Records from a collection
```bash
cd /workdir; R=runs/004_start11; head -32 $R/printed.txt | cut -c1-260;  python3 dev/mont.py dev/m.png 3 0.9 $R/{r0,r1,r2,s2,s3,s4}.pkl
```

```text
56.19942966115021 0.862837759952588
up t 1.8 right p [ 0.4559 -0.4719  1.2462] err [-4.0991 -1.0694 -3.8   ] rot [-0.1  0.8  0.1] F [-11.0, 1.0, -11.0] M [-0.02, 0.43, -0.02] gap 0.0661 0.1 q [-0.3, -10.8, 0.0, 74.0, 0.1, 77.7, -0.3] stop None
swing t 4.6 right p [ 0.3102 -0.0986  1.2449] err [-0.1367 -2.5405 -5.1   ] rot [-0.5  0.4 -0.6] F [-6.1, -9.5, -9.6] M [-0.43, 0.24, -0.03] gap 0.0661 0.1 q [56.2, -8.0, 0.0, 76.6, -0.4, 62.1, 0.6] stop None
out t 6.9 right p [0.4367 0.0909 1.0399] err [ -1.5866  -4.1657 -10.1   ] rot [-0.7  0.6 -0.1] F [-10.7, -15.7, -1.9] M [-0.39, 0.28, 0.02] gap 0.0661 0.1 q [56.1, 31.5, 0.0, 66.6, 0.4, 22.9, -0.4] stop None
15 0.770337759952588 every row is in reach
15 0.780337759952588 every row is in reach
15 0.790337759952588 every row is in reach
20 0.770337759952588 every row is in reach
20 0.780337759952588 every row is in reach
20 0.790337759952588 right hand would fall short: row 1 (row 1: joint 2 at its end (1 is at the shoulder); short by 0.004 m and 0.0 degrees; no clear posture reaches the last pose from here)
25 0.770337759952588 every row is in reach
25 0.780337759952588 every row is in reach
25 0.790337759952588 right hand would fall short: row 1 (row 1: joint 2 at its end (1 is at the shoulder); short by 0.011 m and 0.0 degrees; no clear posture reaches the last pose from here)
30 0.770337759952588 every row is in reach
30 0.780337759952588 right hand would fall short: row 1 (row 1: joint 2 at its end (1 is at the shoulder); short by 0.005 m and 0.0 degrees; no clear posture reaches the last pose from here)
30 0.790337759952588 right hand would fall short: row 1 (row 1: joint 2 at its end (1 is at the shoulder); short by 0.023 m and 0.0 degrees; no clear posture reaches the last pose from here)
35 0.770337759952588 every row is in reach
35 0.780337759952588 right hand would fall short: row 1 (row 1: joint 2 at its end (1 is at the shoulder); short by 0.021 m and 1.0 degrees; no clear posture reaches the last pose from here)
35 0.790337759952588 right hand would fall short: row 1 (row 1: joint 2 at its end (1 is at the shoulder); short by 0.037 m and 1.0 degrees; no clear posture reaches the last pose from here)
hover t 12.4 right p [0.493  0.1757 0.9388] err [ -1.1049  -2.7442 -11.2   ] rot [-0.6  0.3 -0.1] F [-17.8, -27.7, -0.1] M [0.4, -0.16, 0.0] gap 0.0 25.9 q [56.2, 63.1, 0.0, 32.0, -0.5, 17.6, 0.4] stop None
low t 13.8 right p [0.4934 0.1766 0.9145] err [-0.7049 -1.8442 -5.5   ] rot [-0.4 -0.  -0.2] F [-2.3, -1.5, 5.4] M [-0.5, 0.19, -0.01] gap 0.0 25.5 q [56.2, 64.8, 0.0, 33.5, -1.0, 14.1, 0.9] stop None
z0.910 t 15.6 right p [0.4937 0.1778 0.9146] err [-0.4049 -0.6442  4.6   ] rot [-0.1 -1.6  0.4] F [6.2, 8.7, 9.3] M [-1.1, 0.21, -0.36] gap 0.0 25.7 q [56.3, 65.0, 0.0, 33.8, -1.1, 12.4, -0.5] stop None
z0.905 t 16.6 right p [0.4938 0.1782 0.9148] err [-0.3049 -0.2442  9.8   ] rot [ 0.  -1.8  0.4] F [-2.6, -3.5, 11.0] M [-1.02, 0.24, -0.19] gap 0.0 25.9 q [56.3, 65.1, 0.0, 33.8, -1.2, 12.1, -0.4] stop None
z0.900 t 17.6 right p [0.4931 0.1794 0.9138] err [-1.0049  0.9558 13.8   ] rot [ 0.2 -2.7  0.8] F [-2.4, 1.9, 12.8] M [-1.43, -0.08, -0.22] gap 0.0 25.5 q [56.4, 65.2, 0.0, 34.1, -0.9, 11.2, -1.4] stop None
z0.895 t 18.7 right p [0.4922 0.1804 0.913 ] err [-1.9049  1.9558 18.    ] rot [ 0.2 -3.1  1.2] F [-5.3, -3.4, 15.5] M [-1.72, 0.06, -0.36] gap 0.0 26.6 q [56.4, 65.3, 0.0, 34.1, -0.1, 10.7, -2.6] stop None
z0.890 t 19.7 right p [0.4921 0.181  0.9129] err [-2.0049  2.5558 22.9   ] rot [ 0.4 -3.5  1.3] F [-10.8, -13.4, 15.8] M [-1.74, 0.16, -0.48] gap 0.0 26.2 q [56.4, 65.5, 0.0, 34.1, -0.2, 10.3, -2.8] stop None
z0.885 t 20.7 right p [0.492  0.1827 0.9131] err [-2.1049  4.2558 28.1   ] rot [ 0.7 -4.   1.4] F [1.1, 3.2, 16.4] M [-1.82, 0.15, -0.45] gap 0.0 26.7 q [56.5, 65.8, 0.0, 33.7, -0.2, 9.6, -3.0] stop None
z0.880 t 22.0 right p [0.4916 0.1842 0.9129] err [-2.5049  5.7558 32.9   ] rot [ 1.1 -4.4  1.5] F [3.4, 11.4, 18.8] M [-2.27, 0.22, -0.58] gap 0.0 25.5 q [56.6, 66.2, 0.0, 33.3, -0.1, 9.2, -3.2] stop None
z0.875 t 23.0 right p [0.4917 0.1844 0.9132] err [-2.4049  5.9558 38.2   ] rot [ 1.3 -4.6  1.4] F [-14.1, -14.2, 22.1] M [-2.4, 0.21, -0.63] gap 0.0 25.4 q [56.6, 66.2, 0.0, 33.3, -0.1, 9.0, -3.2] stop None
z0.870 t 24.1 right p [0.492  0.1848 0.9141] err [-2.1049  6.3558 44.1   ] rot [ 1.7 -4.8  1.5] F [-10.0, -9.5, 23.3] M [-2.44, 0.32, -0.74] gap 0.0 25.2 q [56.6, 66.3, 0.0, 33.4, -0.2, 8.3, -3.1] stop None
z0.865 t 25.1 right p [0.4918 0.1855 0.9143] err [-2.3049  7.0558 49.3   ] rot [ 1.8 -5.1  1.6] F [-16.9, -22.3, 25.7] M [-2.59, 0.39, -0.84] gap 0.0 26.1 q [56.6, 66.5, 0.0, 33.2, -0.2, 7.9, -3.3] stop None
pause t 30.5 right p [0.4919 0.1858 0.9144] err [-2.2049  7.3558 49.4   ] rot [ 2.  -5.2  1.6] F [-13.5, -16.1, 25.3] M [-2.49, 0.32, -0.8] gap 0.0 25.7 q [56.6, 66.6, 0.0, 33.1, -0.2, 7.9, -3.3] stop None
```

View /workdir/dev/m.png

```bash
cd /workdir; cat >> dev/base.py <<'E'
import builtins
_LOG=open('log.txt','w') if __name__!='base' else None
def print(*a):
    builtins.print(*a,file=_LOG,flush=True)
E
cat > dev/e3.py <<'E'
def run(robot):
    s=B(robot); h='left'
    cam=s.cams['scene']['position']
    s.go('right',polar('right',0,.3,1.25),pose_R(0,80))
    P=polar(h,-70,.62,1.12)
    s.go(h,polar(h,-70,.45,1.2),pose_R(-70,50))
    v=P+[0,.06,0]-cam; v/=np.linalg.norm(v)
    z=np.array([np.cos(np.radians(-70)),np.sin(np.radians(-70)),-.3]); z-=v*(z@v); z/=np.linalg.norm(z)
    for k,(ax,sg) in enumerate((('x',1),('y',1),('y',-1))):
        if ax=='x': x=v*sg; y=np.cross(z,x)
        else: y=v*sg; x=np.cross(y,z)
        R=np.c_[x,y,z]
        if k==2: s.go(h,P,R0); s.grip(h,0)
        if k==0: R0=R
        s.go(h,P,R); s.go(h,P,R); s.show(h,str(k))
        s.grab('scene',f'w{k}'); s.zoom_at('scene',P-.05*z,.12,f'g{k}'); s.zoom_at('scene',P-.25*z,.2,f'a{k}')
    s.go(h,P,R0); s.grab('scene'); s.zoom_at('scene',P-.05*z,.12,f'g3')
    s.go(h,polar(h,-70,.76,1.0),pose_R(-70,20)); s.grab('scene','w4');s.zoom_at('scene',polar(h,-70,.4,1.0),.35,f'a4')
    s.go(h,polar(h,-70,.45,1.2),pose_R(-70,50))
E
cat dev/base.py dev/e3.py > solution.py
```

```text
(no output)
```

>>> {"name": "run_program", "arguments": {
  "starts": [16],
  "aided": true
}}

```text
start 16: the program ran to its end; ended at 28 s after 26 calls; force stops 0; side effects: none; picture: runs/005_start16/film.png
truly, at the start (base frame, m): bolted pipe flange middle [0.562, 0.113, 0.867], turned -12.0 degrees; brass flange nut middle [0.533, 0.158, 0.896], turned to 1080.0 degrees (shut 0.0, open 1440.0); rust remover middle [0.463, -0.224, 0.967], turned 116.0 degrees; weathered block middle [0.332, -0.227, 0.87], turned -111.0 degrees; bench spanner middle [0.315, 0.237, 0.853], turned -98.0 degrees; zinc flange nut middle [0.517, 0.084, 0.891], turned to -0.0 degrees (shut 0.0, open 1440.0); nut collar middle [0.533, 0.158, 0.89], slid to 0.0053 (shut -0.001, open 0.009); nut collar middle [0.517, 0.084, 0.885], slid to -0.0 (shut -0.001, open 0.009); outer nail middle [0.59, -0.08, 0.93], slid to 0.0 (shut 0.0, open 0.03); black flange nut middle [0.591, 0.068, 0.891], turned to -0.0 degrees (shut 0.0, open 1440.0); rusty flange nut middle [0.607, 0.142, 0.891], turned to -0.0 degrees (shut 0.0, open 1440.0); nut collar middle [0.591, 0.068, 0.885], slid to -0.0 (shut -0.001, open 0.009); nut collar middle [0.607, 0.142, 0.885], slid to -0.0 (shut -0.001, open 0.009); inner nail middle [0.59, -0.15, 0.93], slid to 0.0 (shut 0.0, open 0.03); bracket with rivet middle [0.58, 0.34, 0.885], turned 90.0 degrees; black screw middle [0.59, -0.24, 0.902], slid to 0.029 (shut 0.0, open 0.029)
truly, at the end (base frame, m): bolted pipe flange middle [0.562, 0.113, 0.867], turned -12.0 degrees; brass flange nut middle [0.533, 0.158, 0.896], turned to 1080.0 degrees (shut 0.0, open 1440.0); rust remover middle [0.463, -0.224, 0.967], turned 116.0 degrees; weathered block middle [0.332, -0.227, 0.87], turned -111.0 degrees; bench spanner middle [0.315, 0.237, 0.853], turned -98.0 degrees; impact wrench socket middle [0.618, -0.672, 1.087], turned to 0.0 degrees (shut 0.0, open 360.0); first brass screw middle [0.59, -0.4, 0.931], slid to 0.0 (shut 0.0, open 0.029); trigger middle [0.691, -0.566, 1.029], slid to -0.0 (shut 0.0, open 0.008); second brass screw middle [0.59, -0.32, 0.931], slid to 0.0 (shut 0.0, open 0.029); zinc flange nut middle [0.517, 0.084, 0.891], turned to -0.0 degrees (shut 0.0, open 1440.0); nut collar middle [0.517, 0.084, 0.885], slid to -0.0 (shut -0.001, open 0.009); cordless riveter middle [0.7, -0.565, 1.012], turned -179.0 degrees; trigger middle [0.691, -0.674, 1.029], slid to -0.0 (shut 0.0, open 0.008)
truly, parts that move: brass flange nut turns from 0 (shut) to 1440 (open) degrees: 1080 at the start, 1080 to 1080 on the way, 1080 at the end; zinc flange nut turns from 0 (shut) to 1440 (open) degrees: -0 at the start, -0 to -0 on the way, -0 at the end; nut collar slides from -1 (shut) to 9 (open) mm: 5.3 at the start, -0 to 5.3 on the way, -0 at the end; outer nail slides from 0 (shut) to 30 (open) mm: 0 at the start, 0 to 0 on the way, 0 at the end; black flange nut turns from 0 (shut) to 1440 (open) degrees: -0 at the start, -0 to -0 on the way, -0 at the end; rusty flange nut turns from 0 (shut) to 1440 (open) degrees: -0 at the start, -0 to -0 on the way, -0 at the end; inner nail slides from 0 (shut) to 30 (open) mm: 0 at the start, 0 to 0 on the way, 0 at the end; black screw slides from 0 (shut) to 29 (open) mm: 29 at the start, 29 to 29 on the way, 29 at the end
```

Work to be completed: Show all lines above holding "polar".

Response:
    s.go('right',polar('right',0,.3,1.25),pose_R(0,80))
    P=polar(h,-70,.62,1.12)
    s.go(h,polar(h,-70,.45,1.2),pose_R(-70,50))
    s.go(h,polar(h,-70,.76,1.0),pose_R(-70,20)); s.grab('scene','w4');s.zoom_at('scene',polar(h,-70,.4,1.0),.35,f'a4')
    s.go(h,polar(h,-70,.45,1.2),pose_R(-70,50))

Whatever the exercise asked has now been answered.